National Hockey League rivalry

The Lightning–Panthers rivalry, also known as the Battle of Florida or the Battle of the Sunshine State, is a National Hockey League (NHL) rivalry between the Tampa Bay Lightning and the Florida Panthers. Both the Lightning and the Panthers compete in the NHL's Atlantic Division (and both were temporarily placed in the Central Division for the 2020–21 season). In past seasons, the rivalry has been recognized in a trophy known as the Governor's Cup, also called the Sunshine Cup and later the Nextel Cup Challenge.

==Origins==
Both the Lightning and the Panthers were born out of the National Hockey League's expansion into the southeast in the early 1990s.
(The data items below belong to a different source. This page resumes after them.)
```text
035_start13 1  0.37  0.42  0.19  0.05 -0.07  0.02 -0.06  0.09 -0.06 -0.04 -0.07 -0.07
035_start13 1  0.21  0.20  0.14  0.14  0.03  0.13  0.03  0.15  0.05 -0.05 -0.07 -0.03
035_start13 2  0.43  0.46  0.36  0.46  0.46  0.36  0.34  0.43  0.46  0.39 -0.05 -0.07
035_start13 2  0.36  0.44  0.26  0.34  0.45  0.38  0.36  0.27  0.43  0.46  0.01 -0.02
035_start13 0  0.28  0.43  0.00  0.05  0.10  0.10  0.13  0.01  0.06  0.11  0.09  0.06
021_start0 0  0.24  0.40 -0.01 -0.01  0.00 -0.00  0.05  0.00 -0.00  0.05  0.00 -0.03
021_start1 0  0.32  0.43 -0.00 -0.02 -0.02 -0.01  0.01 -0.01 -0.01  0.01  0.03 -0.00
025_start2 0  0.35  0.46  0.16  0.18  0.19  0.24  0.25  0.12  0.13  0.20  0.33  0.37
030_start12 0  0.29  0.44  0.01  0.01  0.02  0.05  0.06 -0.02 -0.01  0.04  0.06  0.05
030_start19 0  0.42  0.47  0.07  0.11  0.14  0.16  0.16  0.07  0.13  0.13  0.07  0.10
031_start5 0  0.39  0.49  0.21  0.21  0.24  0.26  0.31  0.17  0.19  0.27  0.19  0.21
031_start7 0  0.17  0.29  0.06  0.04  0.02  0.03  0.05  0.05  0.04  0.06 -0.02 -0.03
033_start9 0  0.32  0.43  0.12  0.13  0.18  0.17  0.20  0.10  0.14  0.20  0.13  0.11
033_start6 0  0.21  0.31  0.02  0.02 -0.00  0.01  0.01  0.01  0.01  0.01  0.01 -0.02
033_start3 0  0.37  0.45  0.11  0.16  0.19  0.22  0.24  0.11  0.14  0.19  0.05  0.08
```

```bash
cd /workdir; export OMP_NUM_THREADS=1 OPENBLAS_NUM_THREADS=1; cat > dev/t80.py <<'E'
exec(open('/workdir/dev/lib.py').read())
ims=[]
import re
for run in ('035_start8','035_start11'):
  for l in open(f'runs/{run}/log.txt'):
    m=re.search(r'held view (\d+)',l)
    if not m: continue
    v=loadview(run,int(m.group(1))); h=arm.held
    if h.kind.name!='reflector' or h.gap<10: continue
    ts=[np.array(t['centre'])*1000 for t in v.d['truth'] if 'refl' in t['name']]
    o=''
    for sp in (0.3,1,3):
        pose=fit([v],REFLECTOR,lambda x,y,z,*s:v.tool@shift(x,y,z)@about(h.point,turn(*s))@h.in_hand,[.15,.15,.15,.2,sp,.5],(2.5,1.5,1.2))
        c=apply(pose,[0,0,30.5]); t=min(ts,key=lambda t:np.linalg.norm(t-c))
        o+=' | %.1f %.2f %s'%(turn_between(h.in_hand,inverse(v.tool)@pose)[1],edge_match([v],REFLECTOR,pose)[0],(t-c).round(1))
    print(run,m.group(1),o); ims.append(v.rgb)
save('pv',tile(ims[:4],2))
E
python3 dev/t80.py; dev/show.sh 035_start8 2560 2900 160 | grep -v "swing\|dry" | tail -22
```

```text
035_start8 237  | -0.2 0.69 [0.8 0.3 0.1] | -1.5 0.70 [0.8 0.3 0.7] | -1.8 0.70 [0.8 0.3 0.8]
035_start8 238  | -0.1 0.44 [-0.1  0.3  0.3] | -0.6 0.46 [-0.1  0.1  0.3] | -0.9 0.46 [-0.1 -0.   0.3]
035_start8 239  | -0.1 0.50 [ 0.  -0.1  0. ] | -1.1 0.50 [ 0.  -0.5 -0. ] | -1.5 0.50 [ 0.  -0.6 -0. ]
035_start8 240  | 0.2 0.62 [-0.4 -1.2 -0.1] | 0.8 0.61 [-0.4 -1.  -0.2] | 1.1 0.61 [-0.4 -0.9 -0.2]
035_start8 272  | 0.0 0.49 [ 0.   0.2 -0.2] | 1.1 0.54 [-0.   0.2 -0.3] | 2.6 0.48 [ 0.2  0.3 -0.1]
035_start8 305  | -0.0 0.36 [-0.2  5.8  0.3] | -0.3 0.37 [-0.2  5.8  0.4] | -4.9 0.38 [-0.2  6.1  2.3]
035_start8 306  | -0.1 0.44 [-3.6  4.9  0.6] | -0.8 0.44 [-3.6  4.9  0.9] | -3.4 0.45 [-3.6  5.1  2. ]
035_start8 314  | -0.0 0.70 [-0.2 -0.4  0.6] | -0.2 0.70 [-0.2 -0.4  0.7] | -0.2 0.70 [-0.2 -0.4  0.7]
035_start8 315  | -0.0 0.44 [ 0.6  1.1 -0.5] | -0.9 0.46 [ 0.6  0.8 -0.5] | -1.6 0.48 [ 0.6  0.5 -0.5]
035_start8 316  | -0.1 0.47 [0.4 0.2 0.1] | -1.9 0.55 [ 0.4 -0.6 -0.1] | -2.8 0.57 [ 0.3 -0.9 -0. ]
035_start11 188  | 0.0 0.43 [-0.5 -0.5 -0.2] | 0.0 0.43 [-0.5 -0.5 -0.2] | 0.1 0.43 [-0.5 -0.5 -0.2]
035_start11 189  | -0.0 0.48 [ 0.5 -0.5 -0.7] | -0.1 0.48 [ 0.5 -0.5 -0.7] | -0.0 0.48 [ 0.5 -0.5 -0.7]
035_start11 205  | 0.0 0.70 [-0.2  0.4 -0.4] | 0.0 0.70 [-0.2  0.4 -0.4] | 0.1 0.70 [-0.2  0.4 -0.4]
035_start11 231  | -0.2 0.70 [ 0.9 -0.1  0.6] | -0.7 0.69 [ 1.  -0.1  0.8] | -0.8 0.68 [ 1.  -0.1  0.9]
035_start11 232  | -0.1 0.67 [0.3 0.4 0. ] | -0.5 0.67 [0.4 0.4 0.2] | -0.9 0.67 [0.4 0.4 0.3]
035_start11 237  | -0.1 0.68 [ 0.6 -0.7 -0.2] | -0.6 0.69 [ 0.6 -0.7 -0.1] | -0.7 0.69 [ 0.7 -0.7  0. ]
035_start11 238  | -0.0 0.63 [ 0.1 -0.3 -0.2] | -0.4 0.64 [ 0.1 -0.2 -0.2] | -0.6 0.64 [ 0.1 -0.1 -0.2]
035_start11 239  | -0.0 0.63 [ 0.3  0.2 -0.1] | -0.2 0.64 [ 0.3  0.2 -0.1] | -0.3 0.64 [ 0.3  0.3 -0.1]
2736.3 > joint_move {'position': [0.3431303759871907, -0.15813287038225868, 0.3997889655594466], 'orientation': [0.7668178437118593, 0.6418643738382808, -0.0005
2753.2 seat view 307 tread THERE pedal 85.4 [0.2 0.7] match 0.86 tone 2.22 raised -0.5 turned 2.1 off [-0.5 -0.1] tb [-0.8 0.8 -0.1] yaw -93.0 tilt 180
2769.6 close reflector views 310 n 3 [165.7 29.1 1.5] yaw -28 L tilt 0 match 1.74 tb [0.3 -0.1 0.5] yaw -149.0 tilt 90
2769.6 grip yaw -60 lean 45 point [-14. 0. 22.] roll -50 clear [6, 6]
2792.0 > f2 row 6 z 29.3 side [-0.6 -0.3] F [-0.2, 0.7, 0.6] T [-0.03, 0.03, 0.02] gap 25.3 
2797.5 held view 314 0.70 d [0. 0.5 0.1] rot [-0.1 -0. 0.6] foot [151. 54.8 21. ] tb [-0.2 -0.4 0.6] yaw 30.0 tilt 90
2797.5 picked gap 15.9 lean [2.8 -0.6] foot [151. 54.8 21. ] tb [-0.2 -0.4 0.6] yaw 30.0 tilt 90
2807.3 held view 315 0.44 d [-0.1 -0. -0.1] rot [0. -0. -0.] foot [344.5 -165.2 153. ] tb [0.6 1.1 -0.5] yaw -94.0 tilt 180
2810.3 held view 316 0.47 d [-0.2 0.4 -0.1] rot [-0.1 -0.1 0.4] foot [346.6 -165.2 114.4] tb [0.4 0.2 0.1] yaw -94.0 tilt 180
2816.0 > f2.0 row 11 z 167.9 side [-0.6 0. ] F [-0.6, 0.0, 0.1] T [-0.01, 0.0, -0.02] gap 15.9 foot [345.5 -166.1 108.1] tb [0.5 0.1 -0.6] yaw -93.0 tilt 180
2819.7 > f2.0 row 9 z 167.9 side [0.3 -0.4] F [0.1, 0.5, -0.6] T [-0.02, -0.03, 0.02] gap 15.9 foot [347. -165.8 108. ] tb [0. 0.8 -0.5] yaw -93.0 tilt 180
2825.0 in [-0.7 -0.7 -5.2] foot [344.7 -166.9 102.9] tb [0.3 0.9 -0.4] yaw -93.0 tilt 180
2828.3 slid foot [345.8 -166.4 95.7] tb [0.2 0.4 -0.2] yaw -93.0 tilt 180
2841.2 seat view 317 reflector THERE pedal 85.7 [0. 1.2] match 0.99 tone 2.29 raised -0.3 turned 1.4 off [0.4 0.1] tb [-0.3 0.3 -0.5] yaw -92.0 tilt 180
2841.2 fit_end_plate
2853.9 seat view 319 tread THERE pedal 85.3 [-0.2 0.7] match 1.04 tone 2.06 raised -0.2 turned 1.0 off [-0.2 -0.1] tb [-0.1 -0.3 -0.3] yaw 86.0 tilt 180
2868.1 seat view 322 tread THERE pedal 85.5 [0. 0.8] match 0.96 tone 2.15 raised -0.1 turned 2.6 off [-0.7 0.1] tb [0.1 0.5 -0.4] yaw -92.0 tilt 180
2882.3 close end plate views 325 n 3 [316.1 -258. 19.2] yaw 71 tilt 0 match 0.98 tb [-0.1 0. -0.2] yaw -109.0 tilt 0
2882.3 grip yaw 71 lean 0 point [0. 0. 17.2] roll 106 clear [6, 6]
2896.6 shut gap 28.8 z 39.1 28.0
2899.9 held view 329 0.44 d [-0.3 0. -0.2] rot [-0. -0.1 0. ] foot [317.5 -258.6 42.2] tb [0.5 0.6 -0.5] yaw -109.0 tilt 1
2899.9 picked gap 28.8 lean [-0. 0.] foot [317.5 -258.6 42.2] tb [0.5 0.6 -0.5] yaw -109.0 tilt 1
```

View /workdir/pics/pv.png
Aside from a few abortive attempts to bring minor league hockey to Florida (the Tropical Hockey League of the 1930s, and Jacksonville Rockets and Barons of the 1960s/70s); these were the first professional hockey franchises in the Sunshine State. Tampa Bay began play in the 1992–93 season, with Florida joining the league a year later for the 1993–94 season. (Note: Though Tampa Bay joined the league a year before Florida, both teams entered the Eastern Conference in 1993. The Lightning spent their first season in the Norris Division of the Western Conference (then known as the "Clarence S. Campbell Conference").)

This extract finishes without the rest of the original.